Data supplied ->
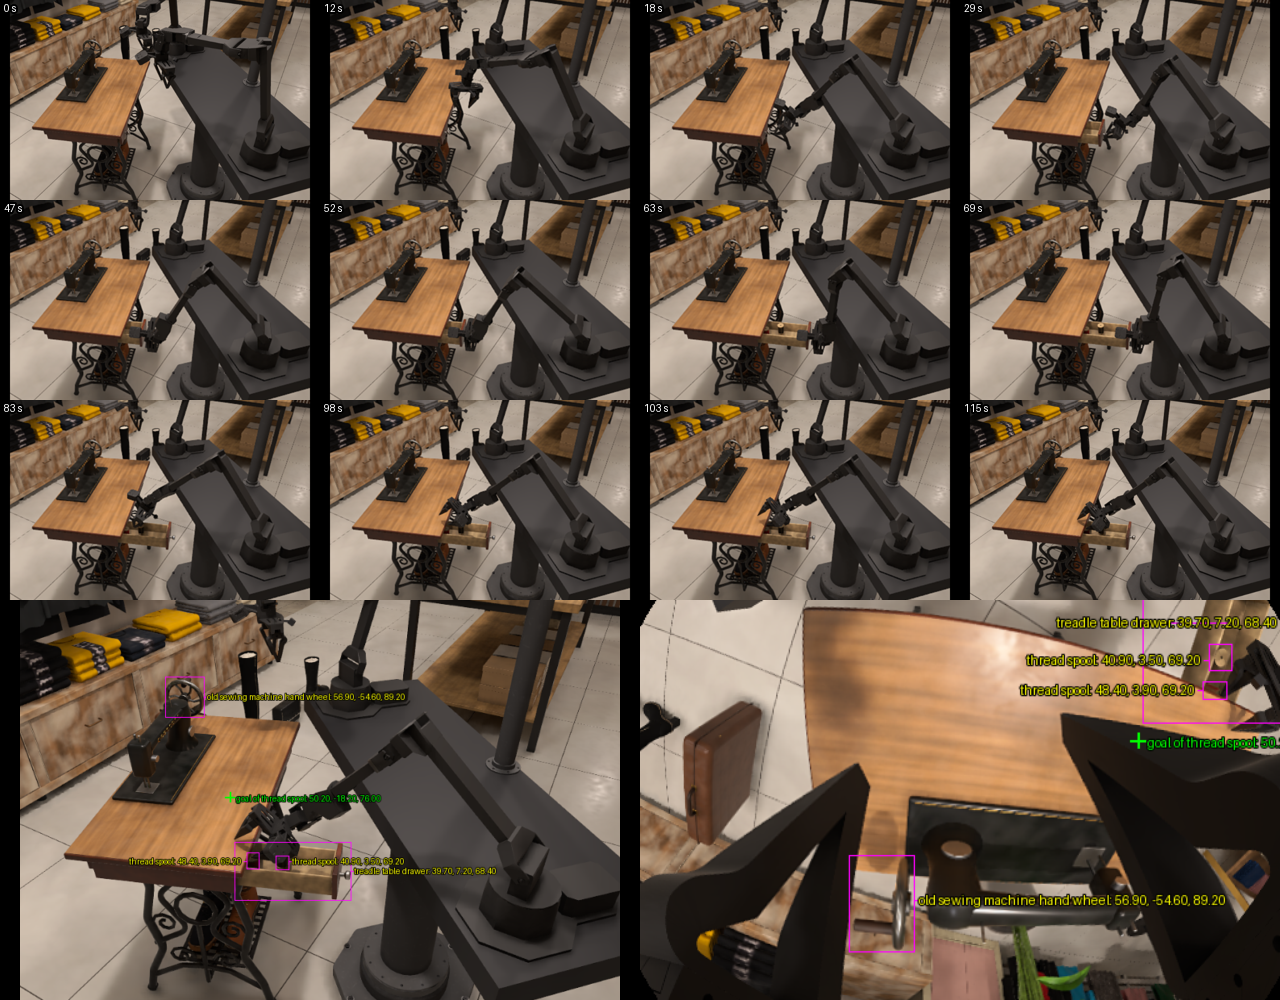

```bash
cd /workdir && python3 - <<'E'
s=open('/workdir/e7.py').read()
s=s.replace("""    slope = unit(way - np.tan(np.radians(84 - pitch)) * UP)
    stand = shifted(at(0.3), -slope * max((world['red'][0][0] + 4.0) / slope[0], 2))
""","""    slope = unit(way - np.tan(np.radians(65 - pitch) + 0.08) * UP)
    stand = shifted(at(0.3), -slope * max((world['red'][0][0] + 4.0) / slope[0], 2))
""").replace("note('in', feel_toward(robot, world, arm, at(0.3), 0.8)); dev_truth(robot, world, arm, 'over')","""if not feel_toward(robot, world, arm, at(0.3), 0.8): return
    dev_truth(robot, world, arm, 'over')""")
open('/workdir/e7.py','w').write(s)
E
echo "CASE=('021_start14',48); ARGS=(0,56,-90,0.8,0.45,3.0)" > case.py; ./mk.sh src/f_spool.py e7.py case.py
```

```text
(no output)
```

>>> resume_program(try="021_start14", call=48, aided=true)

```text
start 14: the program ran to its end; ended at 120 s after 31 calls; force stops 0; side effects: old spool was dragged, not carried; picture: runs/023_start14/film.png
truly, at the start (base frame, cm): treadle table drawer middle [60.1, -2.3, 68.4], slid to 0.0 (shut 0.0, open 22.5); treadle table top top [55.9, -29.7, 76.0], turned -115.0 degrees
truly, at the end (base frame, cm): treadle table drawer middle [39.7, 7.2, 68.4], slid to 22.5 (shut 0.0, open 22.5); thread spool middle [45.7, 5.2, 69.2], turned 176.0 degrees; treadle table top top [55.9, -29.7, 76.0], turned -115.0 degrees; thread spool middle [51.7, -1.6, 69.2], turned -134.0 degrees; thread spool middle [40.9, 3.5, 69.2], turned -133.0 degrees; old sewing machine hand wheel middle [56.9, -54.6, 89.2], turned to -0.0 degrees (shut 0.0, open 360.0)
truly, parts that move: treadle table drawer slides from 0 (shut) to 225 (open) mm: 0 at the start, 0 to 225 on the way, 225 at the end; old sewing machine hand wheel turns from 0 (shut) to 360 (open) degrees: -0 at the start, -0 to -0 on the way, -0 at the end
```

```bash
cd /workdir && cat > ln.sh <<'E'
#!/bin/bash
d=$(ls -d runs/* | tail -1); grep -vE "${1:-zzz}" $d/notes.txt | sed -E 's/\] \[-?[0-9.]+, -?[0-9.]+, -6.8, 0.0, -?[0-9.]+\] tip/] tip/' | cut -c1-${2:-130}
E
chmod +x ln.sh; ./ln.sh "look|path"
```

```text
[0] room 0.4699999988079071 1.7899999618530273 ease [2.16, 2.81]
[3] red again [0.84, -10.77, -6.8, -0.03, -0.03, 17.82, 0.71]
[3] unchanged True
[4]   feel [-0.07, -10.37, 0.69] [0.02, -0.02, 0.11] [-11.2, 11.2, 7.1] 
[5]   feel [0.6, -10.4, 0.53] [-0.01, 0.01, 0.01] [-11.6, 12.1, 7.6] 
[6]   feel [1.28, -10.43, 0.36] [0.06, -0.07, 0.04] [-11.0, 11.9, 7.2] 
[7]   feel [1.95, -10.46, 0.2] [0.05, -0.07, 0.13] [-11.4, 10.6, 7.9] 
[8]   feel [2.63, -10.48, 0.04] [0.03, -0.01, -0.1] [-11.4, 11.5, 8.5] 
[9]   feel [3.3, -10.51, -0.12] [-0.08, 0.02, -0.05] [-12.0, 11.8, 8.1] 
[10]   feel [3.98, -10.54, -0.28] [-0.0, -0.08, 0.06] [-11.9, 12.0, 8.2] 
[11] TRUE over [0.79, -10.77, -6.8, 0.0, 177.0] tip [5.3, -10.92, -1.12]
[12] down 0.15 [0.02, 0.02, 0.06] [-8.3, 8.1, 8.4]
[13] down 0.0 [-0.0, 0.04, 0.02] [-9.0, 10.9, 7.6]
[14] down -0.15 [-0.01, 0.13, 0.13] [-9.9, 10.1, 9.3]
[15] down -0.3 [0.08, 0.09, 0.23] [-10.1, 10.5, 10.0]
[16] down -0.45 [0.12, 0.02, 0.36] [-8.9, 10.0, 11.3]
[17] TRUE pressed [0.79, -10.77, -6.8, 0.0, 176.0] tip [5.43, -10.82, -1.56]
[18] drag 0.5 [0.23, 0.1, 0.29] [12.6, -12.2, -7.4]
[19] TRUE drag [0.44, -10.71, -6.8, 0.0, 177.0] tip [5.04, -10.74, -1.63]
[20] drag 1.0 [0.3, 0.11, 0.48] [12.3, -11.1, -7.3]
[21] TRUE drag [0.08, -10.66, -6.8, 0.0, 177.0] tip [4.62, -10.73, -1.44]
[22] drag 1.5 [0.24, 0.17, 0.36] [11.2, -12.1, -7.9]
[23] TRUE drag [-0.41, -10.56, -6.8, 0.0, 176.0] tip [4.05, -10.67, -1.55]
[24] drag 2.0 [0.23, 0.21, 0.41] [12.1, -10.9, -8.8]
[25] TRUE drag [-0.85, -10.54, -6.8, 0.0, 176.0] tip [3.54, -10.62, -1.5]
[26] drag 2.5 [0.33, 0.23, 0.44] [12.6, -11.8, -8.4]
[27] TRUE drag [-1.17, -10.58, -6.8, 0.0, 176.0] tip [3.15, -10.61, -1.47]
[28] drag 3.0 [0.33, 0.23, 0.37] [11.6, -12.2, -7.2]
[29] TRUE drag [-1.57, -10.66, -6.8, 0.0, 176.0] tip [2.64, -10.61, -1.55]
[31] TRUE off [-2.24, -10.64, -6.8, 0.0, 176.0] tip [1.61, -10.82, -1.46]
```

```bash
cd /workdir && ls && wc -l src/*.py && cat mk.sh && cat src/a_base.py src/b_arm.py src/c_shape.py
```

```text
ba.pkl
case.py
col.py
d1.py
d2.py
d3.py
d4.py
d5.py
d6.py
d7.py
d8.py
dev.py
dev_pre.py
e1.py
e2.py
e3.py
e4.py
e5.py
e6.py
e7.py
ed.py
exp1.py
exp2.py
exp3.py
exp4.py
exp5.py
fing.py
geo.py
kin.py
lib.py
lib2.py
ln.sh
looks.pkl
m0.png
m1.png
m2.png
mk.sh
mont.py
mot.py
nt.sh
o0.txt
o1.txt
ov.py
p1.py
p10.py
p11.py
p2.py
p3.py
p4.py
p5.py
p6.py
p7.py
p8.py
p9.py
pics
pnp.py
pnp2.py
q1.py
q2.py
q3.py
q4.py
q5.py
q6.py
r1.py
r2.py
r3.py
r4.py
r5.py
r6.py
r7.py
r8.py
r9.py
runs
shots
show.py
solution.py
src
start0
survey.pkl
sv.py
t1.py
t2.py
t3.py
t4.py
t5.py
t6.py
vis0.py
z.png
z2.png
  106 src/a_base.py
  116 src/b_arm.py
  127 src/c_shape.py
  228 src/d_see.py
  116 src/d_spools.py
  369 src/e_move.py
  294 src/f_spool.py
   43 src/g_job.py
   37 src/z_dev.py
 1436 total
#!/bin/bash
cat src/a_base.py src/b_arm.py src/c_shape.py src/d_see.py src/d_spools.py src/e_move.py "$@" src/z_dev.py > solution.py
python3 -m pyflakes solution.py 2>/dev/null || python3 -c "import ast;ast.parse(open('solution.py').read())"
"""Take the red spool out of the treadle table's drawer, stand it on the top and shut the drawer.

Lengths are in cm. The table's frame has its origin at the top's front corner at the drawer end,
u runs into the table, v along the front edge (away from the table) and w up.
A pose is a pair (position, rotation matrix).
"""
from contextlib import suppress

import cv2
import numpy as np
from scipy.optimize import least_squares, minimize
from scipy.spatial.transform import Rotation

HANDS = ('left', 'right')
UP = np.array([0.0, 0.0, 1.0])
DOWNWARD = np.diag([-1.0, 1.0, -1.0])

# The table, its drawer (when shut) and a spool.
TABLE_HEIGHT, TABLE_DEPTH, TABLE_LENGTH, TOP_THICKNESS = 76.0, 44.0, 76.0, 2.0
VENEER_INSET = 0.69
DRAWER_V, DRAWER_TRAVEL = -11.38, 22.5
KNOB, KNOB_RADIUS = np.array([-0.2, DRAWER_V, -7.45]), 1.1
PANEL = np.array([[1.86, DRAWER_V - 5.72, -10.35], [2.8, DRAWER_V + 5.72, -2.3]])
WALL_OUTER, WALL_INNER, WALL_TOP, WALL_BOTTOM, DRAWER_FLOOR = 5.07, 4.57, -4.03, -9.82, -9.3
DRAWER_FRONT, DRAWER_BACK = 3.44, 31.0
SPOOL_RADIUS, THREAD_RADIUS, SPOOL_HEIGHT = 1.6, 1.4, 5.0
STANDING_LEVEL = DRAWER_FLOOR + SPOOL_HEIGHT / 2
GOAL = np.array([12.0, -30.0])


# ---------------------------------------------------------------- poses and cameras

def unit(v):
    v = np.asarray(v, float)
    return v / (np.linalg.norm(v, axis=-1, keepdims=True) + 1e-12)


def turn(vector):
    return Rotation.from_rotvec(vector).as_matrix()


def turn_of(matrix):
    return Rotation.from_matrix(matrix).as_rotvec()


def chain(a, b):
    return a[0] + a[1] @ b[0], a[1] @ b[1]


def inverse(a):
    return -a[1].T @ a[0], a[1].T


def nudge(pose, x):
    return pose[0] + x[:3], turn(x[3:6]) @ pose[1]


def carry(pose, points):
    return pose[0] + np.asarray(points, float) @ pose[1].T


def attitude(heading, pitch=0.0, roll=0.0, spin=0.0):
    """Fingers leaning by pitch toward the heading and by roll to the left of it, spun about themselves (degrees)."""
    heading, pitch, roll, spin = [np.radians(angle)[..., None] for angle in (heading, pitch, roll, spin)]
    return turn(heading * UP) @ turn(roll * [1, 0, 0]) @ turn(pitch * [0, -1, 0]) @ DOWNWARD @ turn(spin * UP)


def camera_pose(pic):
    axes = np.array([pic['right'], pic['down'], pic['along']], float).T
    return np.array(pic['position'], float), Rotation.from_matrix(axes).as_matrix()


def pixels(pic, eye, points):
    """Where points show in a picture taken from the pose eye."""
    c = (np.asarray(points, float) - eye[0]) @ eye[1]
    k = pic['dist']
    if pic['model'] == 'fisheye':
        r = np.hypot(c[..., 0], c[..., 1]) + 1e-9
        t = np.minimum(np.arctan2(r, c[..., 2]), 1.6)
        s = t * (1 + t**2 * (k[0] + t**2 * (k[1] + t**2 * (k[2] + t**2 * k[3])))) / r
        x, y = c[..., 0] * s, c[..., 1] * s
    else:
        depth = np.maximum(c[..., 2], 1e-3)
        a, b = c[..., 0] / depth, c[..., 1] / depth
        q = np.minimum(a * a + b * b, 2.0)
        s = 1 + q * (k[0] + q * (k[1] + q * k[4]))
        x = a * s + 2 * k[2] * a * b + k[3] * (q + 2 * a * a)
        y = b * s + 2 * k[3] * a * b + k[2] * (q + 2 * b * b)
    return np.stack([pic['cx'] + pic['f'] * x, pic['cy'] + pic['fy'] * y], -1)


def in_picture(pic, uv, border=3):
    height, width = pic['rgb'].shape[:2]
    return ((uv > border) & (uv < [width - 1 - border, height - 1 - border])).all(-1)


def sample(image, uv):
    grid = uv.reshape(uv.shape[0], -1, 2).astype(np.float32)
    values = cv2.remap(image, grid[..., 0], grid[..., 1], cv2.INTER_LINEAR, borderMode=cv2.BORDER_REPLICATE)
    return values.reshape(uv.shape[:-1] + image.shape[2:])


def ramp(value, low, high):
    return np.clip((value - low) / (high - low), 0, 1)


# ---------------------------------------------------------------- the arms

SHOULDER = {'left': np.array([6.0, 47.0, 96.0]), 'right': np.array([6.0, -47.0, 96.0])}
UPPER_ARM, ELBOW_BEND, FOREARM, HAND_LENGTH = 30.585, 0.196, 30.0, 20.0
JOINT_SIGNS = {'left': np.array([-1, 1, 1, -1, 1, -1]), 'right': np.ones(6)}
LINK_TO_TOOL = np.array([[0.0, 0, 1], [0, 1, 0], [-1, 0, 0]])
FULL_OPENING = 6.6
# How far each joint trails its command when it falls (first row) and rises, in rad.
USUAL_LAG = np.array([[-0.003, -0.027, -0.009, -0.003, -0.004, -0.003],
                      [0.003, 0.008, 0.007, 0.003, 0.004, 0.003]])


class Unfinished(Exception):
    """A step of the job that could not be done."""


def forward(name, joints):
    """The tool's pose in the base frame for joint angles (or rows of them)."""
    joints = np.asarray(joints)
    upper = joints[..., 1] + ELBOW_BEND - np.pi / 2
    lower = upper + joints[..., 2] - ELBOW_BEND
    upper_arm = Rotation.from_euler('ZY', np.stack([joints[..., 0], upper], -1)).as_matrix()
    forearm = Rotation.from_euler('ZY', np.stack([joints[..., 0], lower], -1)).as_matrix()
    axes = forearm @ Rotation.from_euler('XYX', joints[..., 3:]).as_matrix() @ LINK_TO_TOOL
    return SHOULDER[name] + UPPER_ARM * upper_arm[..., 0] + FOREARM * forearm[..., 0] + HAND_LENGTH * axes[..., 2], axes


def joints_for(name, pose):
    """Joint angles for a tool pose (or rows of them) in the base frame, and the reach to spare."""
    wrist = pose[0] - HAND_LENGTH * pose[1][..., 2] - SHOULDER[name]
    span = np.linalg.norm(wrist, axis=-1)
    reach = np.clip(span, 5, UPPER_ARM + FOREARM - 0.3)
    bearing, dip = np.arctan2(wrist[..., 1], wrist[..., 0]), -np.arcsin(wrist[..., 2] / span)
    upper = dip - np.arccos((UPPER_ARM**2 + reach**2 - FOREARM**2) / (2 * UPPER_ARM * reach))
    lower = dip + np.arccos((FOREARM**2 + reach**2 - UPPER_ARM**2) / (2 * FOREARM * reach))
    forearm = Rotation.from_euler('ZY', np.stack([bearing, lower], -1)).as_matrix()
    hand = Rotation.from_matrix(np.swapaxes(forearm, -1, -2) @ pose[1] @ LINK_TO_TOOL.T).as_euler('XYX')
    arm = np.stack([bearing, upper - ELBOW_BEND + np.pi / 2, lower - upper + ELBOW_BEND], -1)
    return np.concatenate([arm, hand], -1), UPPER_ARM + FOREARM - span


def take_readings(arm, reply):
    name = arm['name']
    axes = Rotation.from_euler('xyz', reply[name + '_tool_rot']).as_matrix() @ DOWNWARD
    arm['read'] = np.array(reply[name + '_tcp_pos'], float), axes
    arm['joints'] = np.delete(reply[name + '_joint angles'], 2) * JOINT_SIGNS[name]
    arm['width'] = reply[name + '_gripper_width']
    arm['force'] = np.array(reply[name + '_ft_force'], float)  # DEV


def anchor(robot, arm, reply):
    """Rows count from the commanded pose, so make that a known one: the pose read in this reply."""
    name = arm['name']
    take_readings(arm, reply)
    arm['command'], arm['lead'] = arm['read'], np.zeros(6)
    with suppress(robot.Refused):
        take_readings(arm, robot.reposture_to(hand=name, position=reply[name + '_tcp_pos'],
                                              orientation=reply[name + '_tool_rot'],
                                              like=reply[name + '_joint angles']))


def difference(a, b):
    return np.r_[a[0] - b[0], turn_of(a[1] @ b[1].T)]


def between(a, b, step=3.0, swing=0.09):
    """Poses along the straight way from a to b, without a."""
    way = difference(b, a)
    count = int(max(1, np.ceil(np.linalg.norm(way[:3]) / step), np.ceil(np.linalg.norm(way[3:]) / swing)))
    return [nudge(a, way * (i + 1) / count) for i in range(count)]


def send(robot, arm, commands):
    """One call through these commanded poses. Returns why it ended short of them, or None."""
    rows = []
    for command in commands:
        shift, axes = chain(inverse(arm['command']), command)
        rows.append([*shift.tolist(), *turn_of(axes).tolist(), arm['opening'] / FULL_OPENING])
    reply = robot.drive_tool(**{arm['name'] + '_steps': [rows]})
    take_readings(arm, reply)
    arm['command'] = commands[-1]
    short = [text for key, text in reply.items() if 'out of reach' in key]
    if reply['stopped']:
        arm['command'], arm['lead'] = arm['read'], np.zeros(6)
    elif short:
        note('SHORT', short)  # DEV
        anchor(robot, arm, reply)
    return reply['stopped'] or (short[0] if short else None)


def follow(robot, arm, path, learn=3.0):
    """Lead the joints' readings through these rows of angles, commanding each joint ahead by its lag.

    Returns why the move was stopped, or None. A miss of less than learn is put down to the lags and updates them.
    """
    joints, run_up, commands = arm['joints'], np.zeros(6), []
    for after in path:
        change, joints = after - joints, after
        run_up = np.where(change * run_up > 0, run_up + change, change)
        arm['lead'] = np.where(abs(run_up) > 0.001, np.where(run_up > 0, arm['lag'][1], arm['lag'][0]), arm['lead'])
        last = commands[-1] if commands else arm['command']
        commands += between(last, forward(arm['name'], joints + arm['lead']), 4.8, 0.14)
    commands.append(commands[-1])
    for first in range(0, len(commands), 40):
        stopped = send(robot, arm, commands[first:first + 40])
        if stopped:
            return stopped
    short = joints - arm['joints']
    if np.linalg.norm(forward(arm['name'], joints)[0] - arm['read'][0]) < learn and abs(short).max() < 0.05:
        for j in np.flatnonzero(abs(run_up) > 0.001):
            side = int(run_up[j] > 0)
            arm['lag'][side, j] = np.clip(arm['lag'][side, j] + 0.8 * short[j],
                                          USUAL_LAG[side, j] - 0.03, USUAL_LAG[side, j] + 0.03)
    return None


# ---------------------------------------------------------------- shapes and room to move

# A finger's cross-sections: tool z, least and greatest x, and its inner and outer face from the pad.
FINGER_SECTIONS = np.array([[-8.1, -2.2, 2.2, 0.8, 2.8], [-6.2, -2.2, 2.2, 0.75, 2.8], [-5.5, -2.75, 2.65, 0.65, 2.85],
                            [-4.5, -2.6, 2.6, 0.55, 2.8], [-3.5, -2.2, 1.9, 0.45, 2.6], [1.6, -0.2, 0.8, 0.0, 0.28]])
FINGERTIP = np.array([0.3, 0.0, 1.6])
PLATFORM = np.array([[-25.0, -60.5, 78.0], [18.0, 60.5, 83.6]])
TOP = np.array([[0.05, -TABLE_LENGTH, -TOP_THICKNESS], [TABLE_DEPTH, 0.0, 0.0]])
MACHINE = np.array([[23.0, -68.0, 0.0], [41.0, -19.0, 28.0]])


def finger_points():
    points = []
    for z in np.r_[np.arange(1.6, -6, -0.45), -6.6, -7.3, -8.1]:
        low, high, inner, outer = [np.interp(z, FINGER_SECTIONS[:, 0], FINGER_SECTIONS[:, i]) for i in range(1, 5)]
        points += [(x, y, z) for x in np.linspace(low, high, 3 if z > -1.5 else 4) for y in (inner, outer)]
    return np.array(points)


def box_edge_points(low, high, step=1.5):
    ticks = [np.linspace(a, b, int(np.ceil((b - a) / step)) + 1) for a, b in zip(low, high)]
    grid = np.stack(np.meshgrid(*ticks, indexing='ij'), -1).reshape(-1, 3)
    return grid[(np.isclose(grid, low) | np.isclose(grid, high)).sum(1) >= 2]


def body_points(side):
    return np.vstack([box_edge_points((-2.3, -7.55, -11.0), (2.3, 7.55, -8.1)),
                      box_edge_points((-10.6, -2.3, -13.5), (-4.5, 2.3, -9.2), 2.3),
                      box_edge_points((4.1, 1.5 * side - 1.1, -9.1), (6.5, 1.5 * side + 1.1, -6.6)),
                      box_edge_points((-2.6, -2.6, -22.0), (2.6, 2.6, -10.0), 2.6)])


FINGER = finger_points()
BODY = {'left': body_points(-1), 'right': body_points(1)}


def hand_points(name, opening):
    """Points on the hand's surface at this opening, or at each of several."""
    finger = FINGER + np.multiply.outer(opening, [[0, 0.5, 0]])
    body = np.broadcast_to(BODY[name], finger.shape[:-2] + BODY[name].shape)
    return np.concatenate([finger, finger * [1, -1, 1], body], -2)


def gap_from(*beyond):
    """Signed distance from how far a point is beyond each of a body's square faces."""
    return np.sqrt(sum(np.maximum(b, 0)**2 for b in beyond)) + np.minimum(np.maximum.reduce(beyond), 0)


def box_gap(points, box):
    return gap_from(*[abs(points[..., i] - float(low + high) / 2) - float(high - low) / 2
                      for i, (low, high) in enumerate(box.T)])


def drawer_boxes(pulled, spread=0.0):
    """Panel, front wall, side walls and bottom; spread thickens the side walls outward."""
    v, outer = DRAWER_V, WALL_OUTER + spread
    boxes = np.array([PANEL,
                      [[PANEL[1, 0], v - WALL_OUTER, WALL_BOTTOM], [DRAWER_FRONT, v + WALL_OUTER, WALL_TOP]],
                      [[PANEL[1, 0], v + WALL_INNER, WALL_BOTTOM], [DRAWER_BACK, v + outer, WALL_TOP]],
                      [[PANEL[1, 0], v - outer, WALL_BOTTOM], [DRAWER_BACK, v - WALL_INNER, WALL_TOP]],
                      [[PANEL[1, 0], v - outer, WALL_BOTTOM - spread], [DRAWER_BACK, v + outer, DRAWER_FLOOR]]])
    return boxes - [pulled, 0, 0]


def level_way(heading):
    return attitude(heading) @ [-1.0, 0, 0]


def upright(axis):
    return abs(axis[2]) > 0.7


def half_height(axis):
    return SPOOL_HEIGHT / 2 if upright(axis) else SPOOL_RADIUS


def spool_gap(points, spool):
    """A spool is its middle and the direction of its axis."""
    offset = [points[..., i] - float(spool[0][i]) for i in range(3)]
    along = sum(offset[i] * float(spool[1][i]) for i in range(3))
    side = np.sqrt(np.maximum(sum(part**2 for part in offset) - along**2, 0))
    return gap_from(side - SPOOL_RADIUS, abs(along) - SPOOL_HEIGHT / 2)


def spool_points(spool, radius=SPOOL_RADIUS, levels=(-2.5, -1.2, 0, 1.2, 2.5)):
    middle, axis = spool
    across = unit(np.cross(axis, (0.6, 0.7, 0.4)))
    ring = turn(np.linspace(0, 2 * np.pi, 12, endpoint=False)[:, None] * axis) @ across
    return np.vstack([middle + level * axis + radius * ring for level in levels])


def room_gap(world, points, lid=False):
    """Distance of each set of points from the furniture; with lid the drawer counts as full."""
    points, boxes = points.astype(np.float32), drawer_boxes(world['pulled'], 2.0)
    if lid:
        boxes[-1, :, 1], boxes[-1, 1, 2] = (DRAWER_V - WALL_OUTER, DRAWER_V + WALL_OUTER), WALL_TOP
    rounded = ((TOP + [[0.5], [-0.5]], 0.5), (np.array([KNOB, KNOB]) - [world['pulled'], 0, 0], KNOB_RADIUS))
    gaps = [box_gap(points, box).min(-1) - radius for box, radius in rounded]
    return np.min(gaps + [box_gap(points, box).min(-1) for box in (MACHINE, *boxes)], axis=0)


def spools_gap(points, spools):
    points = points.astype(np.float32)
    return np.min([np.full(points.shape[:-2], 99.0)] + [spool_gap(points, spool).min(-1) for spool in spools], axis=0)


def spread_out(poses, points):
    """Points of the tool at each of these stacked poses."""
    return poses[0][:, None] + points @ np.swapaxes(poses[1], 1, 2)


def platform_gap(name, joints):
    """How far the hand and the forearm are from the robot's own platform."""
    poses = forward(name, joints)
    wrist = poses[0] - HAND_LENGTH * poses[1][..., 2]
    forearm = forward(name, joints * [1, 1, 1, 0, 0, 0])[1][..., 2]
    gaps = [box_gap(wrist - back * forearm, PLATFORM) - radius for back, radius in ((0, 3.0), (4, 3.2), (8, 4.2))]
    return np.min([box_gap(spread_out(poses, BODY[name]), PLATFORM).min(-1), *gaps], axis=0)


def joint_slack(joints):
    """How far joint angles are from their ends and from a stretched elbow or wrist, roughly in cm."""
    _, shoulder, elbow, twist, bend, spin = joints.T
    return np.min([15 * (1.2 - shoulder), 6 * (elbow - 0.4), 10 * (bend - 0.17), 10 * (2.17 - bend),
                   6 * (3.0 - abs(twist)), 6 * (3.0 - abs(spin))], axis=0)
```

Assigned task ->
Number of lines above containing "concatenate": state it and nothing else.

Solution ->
2